Showing posts with label moving. Show all posts
Showing posts with label moving. Show all posts

Monday, June 19, 2017

Your People, My People

"But Ruth replied, "Don't urge me to leave you or to turn back from you. 
Where you go I will go, where you stay I will stay. 
Your people will be my people and your God my God..." 
Ruth 1: 16




There is a picture that hangs on our "gallery wall" as I call it. It is a wall filled with family pictures and signs with scripture and quotes and this one in particular quotes the famous words of Ruth from the Bible when she says to Naomi, "Where you go, I will go, where you stay I will stay." I had to have it when I saw it at the store because I quoted these same words to my husband about a year ago and they were a pivotal moment in our marriage.

You see we were about 8 months into settling into our new home in North Carolina and making friends after being relocated there, but we got word after the company buyout that we may be uprooted and asked to move again. At first I was livid! I was not having it and there was no way I was going to move my family across the country again and I didn't even want to think about it. I let my husband know that if another relocation was in the works he could go without me and I was going to go back to Dallas and be with my family. 

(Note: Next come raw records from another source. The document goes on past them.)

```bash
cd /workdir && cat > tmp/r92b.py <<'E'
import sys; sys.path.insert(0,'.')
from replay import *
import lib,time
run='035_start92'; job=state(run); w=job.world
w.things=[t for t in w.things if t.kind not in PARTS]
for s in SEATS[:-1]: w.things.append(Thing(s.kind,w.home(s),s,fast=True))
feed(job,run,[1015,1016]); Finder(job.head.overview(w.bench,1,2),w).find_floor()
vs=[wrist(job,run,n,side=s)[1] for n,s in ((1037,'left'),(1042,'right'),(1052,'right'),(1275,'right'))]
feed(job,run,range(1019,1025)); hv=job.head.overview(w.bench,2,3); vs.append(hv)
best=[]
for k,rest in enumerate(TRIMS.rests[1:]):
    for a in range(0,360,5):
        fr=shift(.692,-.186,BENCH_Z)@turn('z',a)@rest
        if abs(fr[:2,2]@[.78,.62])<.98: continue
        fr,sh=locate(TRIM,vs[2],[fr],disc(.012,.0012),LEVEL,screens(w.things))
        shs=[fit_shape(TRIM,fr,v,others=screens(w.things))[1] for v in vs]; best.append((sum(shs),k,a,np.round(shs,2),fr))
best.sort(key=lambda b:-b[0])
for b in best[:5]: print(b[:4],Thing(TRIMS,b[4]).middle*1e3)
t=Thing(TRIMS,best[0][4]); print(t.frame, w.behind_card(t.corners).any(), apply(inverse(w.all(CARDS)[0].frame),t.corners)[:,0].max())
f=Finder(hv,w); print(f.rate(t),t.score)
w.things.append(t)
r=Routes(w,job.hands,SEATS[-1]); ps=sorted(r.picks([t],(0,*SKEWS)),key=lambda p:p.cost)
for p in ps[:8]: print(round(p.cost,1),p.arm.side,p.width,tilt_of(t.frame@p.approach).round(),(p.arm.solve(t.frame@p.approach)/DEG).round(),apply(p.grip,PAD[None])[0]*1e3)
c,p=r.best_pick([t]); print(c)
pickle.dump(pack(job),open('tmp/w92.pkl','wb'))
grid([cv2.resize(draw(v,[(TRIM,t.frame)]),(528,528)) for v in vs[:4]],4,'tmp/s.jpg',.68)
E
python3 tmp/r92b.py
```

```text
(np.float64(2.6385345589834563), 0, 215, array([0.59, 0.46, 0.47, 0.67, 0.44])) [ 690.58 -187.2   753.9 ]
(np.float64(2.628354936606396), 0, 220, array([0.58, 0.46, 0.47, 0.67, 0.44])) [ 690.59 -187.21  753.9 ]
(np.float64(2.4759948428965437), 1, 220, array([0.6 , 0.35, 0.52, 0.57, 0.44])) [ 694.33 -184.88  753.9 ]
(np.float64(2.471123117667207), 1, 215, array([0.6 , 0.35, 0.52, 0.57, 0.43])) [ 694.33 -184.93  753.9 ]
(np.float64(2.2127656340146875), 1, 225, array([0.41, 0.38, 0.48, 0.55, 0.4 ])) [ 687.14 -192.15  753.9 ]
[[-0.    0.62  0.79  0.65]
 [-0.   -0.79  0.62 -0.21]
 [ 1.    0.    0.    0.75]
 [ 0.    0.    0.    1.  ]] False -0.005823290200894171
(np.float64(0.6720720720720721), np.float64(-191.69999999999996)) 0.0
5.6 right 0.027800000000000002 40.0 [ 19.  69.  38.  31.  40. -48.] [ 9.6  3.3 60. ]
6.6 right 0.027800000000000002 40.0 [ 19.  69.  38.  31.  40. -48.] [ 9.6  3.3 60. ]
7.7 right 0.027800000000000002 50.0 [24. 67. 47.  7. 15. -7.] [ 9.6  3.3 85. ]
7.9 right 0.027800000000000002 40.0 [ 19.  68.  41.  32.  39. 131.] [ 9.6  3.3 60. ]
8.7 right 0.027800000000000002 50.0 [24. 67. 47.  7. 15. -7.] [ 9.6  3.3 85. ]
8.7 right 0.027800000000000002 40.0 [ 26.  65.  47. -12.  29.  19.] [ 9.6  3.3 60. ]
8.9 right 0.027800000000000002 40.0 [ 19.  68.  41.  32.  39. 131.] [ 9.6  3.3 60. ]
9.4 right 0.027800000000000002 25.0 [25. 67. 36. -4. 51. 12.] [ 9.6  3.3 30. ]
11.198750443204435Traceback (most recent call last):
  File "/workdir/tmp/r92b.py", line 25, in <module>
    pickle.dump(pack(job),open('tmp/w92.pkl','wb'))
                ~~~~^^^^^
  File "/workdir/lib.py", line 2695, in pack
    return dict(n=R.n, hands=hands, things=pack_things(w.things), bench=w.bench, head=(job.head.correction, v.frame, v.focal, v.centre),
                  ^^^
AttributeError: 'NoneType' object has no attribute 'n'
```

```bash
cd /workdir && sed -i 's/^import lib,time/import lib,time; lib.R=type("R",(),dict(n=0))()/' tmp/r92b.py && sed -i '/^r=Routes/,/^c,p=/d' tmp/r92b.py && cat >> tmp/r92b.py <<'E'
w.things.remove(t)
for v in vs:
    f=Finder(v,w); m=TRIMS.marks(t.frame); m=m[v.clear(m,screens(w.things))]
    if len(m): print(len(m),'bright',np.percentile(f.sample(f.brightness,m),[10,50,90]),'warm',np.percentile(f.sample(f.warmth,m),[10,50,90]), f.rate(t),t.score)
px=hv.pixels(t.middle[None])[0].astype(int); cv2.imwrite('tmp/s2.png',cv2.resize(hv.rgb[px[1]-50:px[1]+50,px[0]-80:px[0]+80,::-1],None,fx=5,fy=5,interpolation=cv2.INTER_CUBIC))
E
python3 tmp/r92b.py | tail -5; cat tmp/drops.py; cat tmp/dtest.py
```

But on my way to church that Wednesday night, God pricked my heart and showed me that I had spoken words of separation over our family and He certainly did not want those words to take root and cause a rift between me and my husband. My dad called me that evening on the phone and after venting to him about us possibly moving again, he said words I didn't expect him to say, "It is much more important for you to be there for your husband, than for your family to be there for you." I stopped in my tracks and thought about how terrible I was being. This move would bring opportunity, growth and financial blessing to our family but I was blindsided by the inconvenience it would cause our family to make new friends, find a new church and have our children adjust to being in new schools. Now don't get me wrong those are all big things to consider, but I knew that the same kindness shown to us by our new friends in North Carolina would be shown to us in Kentucky if God was with us. 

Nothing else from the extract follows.